Even when Tasks are executed on separate threads, there is usually not a 1 to 1 relationship between Task and Thread. The threads are preallocated as part of a pool, and then tasks are scheduled to run on these threads as available. Creating a new task does not require the overhead of creating a thread, it only requires the cost of an enque in a task queue.
This makes tasks inherently more scalable. I can have millions of tasks throughout the lifetime of my application, but only ever actually use some constant number of threads.
Typically a "thread" implies mandatory concurrency. Starting up a thread requires allocating a stack and internal OS data structures for it.

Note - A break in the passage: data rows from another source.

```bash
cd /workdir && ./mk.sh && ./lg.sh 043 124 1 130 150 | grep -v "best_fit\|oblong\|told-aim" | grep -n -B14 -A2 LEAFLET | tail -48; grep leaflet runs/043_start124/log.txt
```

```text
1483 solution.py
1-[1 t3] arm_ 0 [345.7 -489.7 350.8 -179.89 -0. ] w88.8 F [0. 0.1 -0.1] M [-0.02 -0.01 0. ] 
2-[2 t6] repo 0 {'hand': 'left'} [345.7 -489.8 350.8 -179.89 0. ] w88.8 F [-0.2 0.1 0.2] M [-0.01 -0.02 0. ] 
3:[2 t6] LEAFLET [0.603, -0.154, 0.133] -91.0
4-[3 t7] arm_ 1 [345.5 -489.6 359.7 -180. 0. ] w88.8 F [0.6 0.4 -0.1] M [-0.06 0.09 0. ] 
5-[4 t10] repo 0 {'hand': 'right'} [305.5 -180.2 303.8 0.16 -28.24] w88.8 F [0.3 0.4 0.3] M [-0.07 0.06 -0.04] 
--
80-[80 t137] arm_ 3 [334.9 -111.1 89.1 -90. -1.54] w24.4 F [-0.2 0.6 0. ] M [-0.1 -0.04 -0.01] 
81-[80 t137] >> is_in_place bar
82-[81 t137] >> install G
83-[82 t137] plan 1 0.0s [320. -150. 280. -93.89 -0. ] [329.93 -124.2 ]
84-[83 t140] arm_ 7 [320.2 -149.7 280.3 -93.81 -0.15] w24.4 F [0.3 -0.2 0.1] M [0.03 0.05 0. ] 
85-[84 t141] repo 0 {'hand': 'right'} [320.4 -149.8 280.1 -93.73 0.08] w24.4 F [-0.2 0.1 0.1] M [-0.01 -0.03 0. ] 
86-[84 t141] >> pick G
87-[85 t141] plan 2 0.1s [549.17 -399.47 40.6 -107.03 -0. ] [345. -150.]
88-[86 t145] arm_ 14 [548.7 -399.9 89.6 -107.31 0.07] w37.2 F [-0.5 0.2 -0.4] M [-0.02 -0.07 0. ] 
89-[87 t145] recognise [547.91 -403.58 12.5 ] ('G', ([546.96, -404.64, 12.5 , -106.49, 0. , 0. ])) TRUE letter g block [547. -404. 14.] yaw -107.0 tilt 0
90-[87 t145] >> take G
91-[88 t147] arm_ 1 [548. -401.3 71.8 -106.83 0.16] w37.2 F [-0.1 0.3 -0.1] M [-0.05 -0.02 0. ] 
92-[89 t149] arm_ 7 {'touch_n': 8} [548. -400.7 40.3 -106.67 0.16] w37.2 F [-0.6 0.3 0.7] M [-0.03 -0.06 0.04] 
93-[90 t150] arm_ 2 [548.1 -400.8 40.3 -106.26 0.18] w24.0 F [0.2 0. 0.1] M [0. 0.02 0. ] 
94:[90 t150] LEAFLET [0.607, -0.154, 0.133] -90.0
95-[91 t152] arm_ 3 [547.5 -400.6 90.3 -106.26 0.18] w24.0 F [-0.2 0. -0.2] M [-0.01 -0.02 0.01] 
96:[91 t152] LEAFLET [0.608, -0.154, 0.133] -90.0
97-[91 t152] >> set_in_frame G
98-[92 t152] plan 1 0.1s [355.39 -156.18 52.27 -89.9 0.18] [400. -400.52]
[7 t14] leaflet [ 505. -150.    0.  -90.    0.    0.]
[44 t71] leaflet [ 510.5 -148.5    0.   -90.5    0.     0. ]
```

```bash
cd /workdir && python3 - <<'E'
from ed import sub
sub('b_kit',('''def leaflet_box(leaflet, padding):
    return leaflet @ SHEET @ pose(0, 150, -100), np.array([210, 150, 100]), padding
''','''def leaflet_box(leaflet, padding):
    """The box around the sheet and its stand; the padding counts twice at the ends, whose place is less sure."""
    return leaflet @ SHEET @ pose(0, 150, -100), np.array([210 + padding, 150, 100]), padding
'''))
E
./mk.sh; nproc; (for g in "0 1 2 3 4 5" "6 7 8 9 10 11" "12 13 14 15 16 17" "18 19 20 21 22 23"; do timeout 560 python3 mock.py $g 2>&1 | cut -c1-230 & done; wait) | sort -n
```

In contrast, a "task" often refers to a piece of work for which concurrency is optional, hence a parallel framework (such as OpenMP, Cilk Plus, TBB, PPL) can use the same thread to execute many tasks, by serializing the tasks, and converting optional parallelism to real parallelism only as necessary to keep the machine busy.
You are right - everything runs on a thread under the covers.
The reason people say that a Task is more lightweight than a Thread is that Microsoft put a lot of thought into having Tasks make efficient use of Threads, and the implementation is probably much lighter weight than what the average developer would come up with on their own using the Thread class.
EDIT
A more clear explanation is that a Task object is lighter weight than a Thread object, and while each Task is eventually run on a Thread, creating N Task objects concurrently leads to less than N concurrent Thread objects being used, for large N.